One time when she was particularly distraught, she went and got my dad’s pistol, walked through the house with it so I could see it, and I panicked. I followed her to the garage where she got into her huge brown car, set the gun on the seat beside her, started the car and then she sat staring ahead banging on the steering wheel. She was enraged, and I thought she might break her arms she was *pounding* on it so hard. I was standing in front of the car crying and screaming for her to stop, after a few minutes she put it in reverse and backed out and away down the street. I was sure that was the last time I’d see her; I sat there in the garage waiting for her to come home. Three hours later the garage door opened, I ran to her and she got out of the car. She had almost a catatonic look about her. I kept repeating that I was sorry, and just as she went into the house she looked at me, and with a stone-colored face shouted, “Sorry doesn’t matter!”

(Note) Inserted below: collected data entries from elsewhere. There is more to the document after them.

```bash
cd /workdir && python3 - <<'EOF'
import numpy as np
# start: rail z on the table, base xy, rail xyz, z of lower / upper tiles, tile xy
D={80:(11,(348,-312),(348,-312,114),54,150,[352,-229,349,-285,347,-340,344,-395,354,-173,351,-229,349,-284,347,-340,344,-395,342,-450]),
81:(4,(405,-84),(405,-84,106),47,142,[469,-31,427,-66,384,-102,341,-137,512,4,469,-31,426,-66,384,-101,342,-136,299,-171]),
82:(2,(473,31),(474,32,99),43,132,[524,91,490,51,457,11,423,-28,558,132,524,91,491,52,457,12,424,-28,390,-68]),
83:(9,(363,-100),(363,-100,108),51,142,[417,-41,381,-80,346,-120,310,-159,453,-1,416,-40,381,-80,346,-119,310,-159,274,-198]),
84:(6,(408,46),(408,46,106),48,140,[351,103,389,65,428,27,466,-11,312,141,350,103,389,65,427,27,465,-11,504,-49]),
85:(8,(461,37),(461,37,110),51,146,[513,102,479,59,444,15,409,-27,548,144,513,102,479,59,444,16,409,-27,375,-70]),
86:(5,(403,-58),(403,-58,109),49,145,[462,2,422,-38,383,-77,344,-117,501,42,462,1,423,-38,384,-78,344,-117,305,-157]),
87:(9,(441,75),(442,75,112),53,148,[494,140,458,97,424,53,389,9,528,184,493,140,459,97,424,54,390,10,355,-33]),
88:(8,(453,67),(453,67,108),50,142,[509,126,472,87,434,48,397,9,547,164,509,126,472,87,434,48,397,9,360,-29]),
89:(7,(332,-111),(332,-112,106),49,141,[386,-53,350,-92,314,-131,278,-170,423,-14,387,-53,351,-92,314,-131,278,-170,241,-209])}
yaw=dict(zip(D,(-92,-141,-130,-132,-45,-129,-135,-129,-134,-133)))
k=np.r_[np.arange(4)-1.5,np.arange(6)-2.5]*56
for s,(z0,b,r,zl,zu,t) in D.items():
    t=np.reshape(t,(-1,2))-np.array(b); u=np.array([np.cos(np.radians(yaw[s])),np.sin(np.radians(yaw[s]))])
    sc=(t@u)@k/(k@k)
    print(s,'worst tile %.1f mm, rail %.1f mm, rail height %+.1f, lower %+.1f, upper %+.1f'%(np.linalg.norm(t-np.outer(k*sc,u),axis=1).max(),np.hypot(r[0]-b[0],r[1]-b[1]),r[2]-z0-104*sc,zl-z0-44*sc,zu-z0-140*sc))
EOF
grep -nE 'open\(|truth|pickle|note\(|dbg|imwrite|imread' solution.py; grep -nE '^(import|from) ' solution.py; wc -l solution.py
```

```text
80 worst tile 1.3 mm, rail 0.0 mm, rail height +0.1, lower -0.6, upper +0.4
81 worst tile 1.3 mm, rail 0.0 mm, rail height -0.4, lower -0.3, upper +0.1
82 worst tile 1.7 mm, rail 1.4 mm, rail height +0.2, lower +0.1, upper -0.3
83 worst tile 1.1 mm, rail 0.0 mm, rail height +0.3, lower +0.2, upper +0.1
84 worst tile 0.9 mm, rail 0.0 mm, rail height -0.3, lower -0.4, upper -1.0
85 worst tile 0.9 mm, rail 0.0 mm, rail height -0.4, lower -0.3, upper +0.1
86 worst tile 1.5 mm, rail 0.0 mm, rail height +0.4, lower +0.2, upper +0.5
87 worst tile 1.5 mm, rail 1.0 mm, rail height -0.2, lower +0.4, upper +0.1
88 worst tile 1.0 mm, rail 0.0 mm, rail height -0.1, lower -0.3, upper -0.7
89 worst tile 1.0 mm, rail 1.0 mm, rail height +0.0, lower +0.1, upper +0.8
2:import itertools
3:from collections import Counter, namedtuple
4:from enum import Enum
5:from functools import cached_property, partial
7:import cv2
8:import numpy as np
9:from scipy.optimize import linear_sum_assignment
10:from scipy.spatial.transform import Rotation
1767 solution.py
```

It wasn’t terrible all the time; my mother was also a wonderful woman under all of that. She raised me well, the best she could while dealing with an aloof, physically and emotionally distant husband whose financial misdeeds became family legend. When her illnesses weren’t blacking out her true self, she could be witty, carefree and fun. She did care for me, and she wanted my overall happiness and success, I believe. We had the best clothes, the best cereal collection on the block (to compensate for the fact that she slept most days until noon due to her “health issues”) and we were, for the most part, the Kool-Aid house. She thought about me much of the time, and that trait, when overloaded by her illnesses, became poisonous. I truly adored my mom, and so when things got really bad later in life, I was heartbroken, I never really saw her caring side much anymore.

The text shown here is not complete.